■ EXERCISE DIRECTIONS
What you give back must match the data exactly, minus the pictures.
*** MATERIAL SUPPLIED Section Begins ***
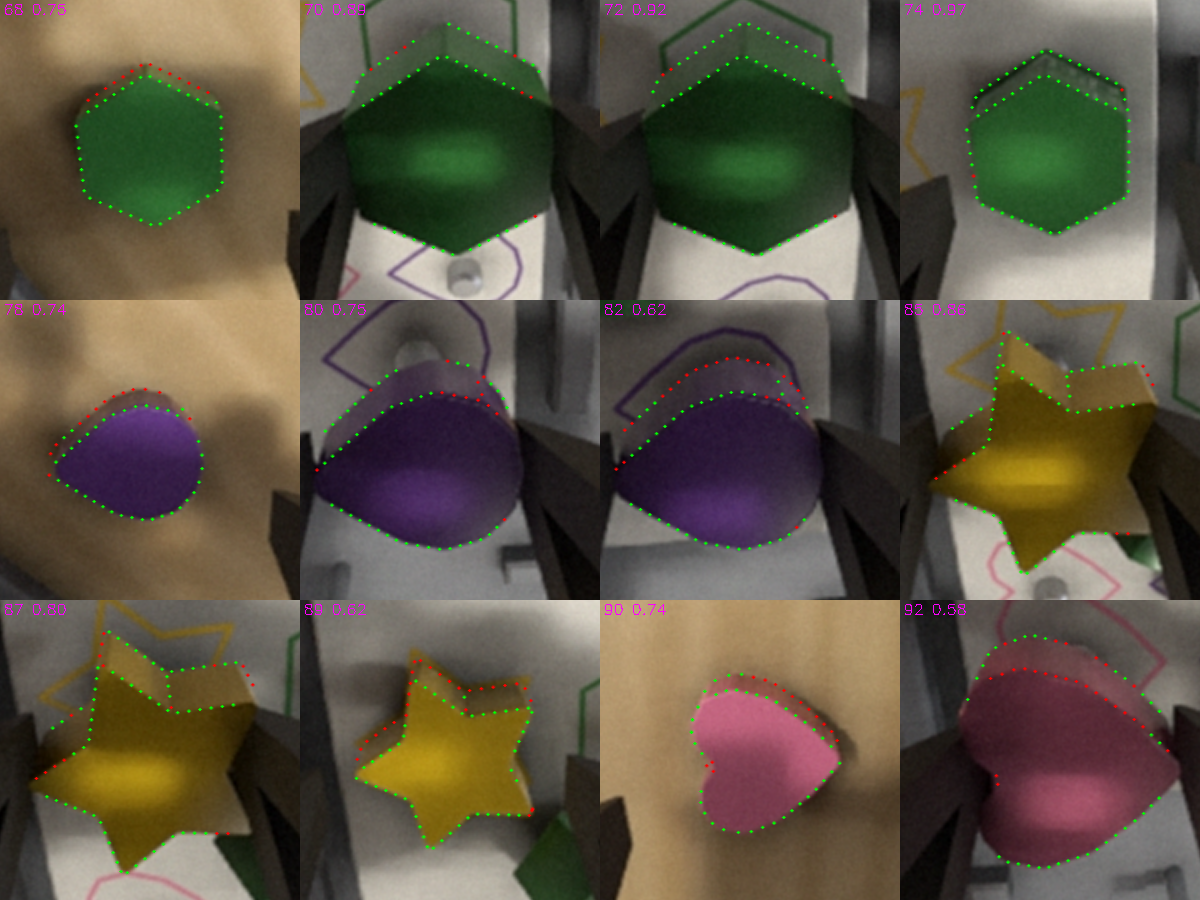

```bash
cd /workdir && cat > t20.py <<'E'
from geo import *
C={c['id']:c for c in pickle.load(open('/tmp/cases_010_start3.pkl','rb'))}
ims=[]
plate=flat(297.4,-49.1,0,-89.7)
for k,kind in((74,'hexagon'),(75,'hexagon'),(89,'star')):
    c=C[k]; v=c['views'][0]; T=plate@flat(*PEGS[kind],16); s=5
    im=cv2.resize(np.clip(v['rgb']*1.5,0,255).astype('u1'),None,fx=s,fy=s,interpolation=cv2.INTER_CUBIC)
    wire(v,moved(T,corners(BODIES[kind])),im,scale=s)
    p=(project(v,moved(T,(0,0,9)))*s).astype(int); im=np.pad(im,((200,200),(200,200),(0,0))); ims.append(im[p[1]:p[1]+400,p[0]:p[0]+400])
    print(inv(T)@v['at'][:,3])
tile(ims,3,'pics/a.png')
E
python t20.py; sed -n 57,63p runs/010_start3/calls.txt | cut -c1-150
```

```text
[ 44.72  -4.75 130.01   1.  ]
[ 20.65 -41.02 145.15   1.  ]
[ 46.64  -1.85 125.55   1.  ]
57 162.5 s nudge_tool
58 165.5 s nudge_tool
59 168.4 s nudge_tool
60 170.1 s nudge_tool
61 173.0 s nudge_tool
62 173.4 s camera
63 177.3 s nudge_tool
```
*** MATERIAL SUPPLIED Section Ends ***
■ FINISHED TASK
```bash
cd /workdir && cat > t20.py <<'E'
from geo import *
C={c['id']:c for c in pickle.load(open('/tmp/cases_010_start3.pkl','rb'))}
ims=[]
plate=flat(297.4,-49.1,0,-89.7)
for k,kind in((74,'hexagon'),(75,'hexagon'),(89,'star')):
    c=C[k]; v=c['views'][0]; T=plate@flat(*PEGS[kind],16); s=5
    im=cv2.resize(np.clip(v['rgb']*1.5,0,255).astype('u1'),None,fx=s,fy=s,interpolation=cv2.INTER_CUBIC)
    wire(v,moved(T,corners(BODIES[kind])),im,scale=s)
    p=(project(v,moved(T,(0,0,9)))*s).astype(int); im=np.pad(im,((200,200),(200,200),(0,0))); ims.append(im[p[1]:p[1]+400,p[0]:p[0]+400])
    print(inv(T)@v['at'][:,3])
tile(ims,3,'pics/a.png')
E
python t20.py; sed -n 57,63p runs/010_start3/calls.txt | cut -c1-150
```

```text
[ 44.72  -4.75 130.01   1.  ]
[ 20.65 -41.02 145.15   1.  ]
[ 46.64  -1.85 125.55   1.  ]
57 162.5 s nudge_tool
58 165.5 s nudge_tool
59 168.4 s nudge_tool
60 170.1 s nudge_tool
61 173.0 s nudge_tool
62 173.4 s camera
63 177.3 s nudge_tool
```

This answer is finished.